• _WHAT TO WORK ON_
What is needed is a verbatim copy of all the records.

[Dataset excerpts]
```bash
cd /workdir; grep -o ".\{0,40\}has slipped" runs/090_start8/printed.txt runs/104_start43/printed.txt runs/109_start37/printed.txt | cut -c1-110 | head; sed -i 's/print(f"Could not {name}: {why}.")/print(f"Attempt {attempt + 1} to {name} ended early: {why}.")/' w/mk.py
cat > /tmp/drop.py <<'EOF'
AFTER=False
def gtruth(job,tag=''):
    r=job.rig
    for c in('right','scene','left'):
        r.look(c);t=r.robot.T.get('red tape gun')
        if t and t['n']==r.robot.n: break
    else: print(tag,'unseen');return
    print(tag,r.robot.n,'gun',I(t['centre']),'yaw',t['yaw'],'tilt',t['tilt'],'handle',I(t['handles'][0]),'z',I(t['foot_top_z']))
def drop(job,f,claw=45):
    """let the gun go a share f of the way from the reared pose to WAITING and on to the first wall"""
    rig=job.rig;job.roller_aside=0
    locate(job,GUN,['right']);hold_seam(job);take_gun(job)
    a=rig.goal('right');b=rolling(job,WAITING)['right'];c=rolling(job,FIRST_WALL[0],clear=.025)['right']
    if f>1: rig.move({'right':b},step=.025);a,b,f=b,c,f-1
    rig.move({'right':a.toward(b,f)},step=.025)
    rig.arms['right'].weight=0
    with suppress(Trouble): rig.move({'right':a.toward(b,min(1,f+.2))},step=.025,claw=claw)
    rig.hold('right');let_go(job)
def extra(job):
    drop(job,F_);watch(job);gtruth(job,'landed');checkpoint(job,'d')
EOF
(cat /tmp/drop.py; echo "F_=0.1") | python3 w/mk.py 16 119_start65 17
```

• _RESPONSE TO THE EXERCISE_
```bash
cd /workdir; grep -o ".\{0,40\}has slipped" runs/090_start8/printed.txt runs/104_start43/printed.txt runs/109_start37/printed.txt | cut -c1-110 | head; sed -i 's/print(f"Could not {name}: {why}.")/print(f"Attempt {attempt + 1} to {name} ended early: {why}.")/' w/mk.py
cat > /tmp/drop.py <<'EOF'
AFTER=False
def gtruth(job,tag=''):
    r=job.rig
    for c in('right','scene','left'):
        r.look(c);t=r.robot.T.get('red tape gun')
        if t and t['n']==r.robot.n: break
    else: print(tag,'unseen');return
    print(tag,r.robot.n,'gun',I(t['centre']),'yaw',t['yaw'],'tilt',t['tilt'],'handle',I(t['handles'][0]),'z',I(t['foot_top_z']))
def drop(job,f,claw=45):
    """let the gun go a share f of the way from the reared pose to WAITING and on to the first wall"""
    rig=job.rig;job.roller_aside=0
    locate(job,GUN,['right']);hold_seam(job);take_gun(job)
    a=rig.goal('right');b=rolling(job,WAITING)['right'];c=rolling(job,FIRST_WALL[0],clear=.025)['right']
    if f>1: rig.move({'right':b},step=.025);a,b,f=b,c,f-1
    rig.move({'right':a.toward(b,f)},step=.025)
    rig.arms['right'].weight=0
    with suppress(Trouble): rig.move({'right':a.toward(b,min(1,f+.2))},step=.025,claw=claw)
    rig.hold('right');let_go(job)
def extra(job):
    drop(job,F_);watch(job);gtruth(job,'landed');checkpoint(job,'d')
EOF
(cat /tmp/drop.py; echo "F_=0.1") | python3 w/mk.py 16 119_start65 17
```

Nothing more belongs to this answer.